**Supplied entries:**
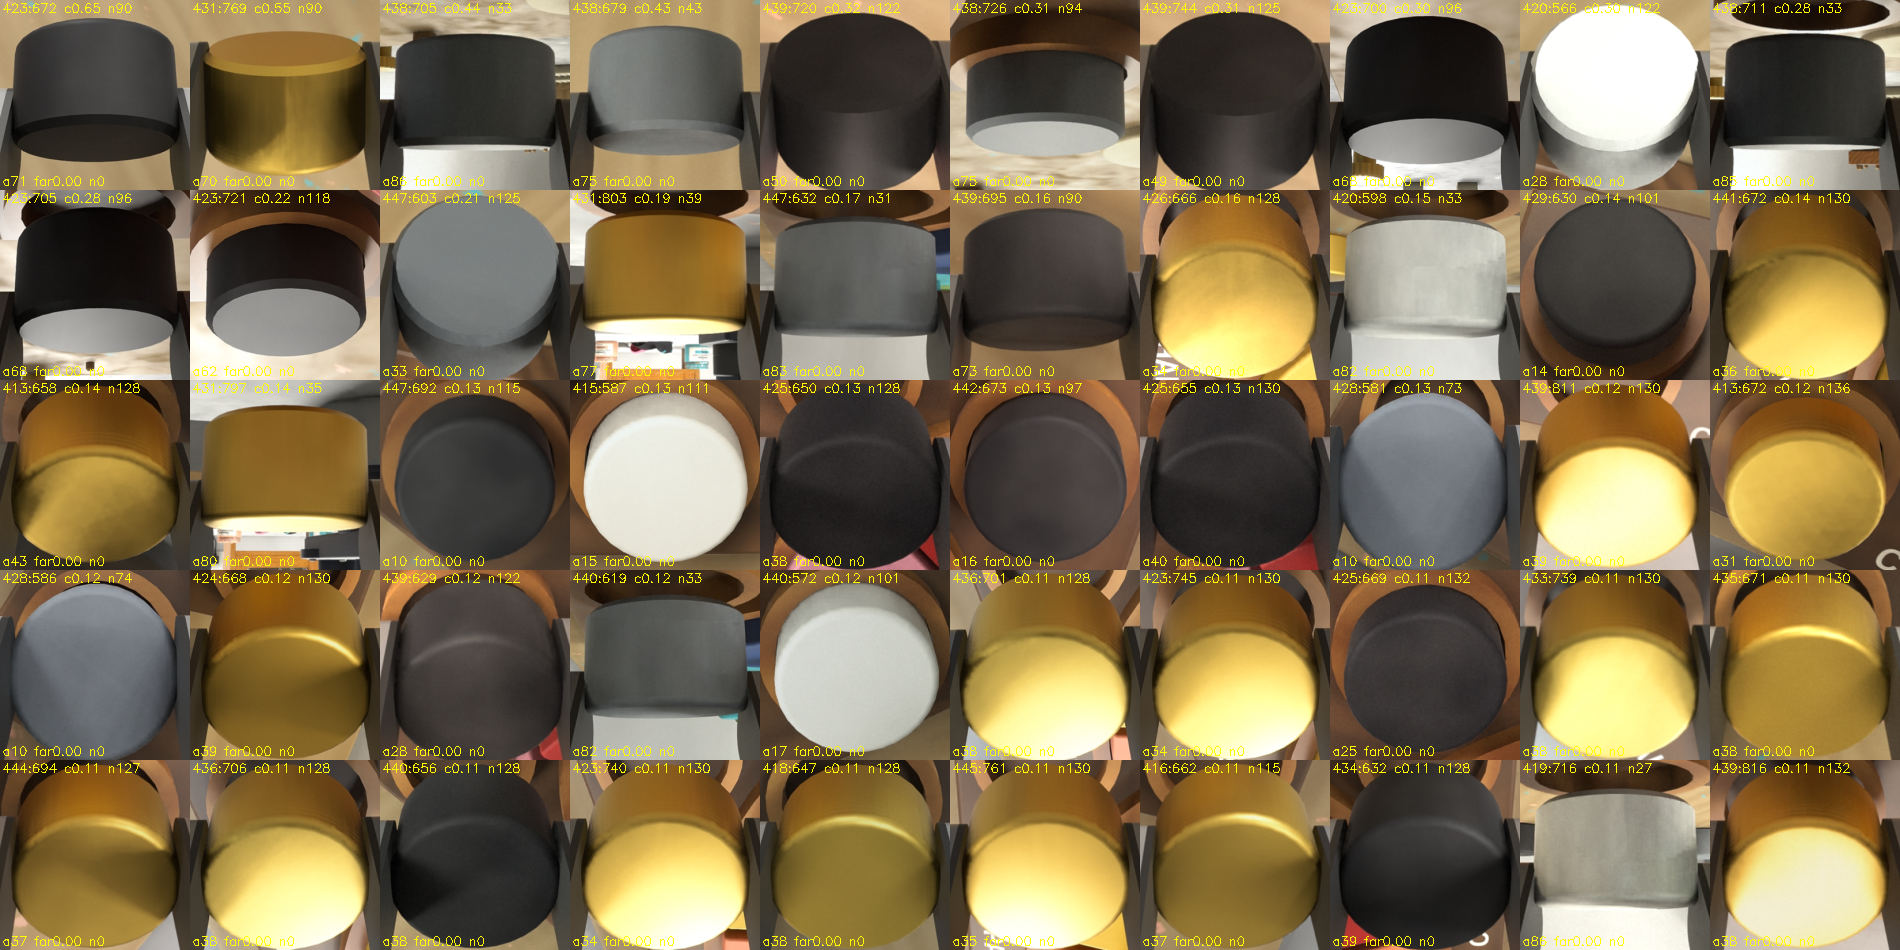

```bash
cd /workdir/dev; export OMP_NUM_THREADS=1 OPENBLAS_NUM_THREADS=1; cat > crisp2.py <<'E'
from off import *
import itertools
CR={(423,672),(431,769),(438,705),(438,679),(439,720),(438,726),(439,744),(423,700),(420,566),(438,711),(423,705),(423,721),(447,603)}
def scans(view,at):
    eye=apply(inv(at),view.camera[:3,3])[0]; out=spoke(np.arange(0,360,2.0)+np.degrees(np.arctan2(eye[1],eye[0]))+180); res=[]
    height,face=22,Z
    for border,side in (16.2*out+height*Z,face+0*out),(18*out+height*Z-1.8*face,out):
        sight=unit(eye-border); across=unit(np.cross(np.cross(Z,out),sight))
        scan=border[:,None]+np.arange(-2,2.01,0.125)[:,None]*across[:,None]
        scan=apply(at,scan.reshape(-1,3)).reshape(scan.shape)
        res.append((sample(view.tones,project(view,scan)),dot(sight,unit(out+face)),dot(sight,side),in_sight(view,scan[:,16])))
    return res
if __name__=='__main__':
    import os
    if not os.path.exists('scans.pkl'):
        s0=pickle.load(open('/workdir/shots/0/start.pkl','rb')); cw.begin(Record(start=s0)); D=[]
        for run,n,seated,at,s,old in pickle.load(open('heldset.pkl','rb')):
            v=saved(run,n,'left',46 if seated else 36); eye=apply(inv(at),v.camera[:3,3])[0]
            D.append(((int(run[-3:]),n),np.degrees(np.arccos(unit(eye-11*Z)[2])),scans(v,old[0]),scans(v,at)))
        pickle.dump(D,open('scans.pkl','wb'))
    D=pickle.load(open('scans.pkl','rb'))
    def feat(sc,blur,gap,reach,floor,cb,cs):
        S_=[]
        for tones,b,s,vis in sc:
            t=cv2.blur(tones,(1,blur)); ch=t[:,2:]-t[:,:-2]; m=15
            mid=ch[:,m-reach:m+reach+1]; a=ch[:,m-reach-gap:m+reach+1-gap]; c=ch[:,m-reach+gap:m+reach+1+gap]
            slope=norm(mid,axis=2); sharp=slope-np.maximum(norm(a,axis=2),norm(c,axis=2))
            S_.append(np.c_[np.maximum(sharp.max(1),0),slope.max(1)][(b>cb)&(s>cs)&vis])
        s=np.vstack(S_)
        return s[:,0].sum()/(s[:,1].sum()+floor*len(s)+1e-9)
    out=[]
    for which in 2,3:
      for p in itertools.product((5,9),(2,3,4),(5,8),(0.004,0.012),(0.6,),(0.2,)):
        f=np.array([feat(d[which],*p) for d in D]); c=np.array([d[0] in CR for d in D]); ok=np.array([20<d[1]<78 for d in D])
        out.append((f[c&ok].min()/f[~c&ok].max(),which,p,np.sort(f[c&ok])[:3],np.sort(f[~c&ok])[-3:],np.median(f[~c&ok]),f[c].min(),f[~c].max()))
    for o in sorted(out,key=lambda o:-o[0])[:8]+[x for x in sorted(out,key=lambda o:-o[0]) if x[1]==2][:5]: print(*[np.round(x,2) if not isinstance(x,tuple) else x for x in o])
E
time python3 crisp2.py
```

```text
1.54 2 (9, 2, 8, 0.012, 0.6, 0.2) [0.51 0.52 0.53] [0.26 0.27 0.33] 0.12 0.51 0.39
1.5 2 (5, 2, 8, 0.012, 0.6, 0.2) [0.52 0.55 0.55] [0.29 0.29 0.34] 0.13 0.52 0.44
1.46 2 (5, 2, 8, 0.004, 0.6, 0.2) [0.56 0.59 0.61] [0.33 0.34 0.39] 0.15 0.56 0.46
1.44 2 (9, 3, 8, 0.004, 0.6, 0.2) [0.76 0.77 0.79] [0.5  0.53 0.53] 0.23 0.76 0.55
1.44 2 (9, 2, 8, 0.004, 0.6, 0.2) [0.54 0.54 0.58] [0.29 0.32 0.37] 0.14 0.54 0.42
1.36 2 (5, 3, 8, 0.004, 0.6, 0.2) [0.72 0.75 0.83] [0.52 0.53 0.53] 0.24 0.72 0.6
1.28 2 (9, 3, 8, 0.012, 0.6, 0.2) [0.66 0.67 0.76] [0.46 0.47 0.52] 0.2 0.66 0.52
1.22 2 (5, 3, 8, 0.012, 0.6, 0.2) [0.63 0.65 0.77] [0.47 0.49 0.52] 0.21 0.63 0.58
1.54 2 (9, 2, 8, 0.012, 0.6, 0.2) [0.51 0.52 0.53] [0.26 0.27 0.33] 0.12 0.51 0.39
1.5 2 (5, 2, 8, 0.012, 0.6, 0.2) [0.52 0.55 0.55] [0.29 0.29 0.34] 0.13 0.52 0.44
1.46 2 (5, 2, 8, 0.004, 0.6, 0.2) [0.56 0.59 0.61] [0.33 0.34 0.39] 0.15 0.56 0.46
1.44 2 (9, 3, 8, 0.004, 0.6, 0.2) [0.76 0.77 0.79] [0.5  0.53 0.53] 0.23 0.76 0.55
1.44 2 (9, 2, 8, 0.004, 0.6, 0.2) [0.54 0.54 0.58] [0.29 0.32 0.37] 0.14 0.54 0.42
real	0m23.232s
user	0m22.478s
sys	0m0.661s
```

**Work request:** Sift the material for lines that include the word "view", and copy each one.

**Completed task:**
def scans(view,at):
    eye=apply(inv(at),view.camera[:3,3])[0]; out=spoke(np.arange(0,360,2.0)+np.degrees(np.arctan2(eye[1],eye[0]))+180); res=[]
        res.append((sample(view.tones,project(view,scan)),dot(sight,unit(out+face)),dot(sight,side),in_sight(view,scan[:,16])))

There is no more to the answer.